Messa alle strette da testimonianze e rilievi fotografici circa i campi di rieducazione nei quali sarebbero stati detenuti – nel tempo – quasi un milioni di uiguri, appartenenti all’etnia turcofona e musulmana, Pechino ha rilasciato un libro bianco sulla regione. Le autorità cinesi hanno reso noto di aver arrestato circa 13 mila «terroristi» a partire dal 2014 nella regione islamica dello Xinjiang cinese. È quanto emerso da un rapporto governativo sulla situazione nel territorio nord-occidentale della regione dello Xinjiang, teatro della stretta delle autorità cinesi sulla minoranza turcofona uigura.

Il lungo rapporto pubblicato oggi afferma che la «de-radicalizzazione basata sulla legge» nello Xinjiang ha frenato l’ascesa e la diffusione dell’estremismo religioso.
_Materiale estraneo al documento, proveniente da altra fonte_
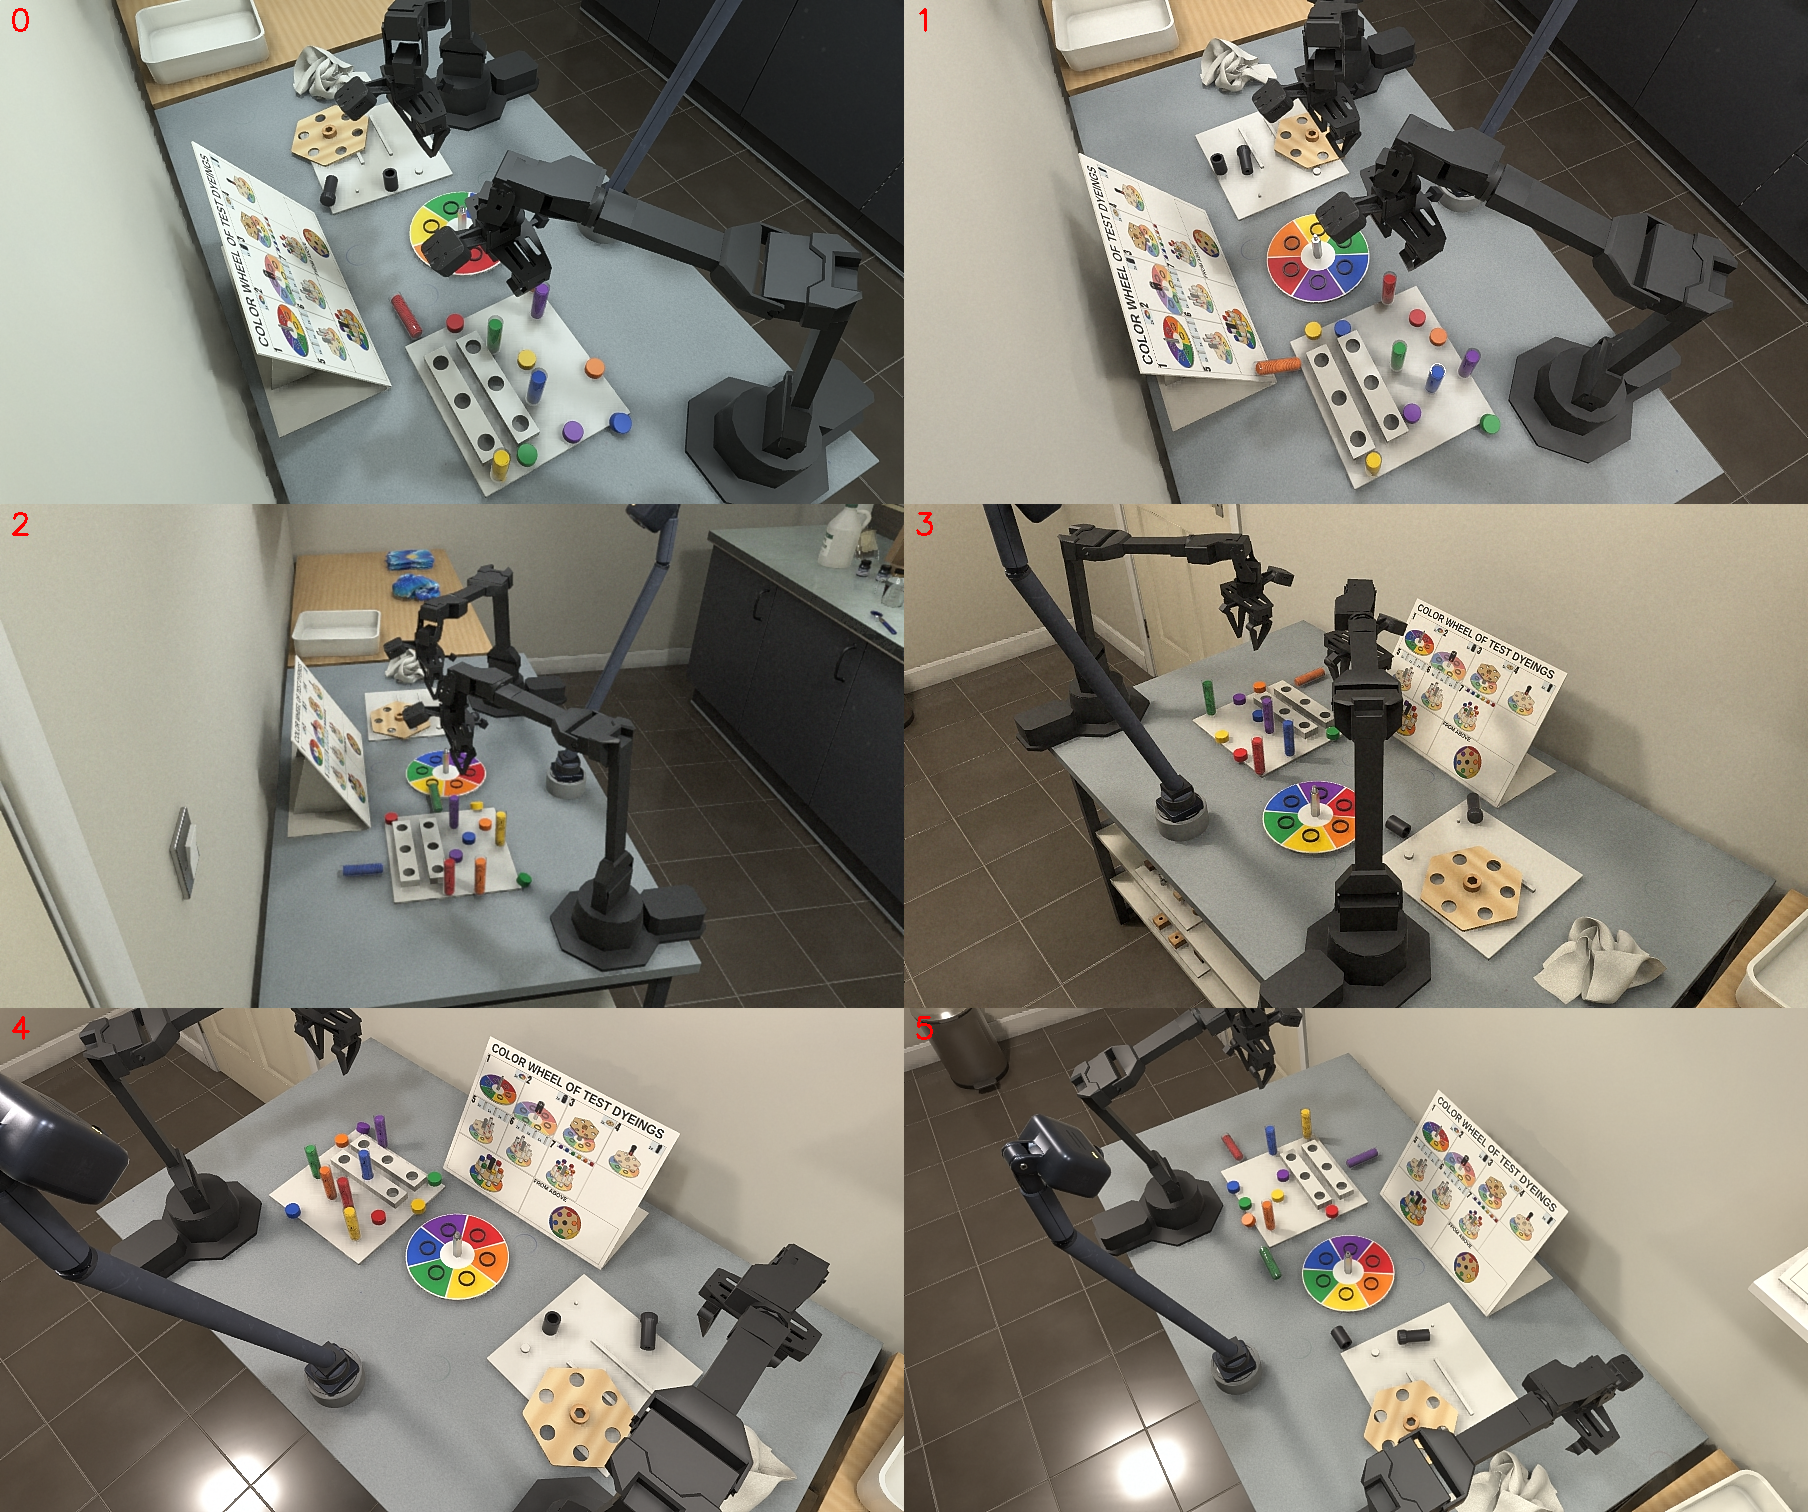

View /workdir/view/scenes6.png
La Cina descrive i campi come centri di formazione professionale e afferma che la partecipazione è volontaria. Ex prigionieri hanno dichiarato di essere stati detenuti in condizioni illegali, costretti a rinunciare all’Islam e giurare fedeltà al Partito comunista cinese. Il documento afferma che lo Xinjiang è stato a lungo parte del territorio cinese, ma che «le forze terroristiche ed estremiste» hanno fomentato le attività separatiste «falsificando» la storia della regione.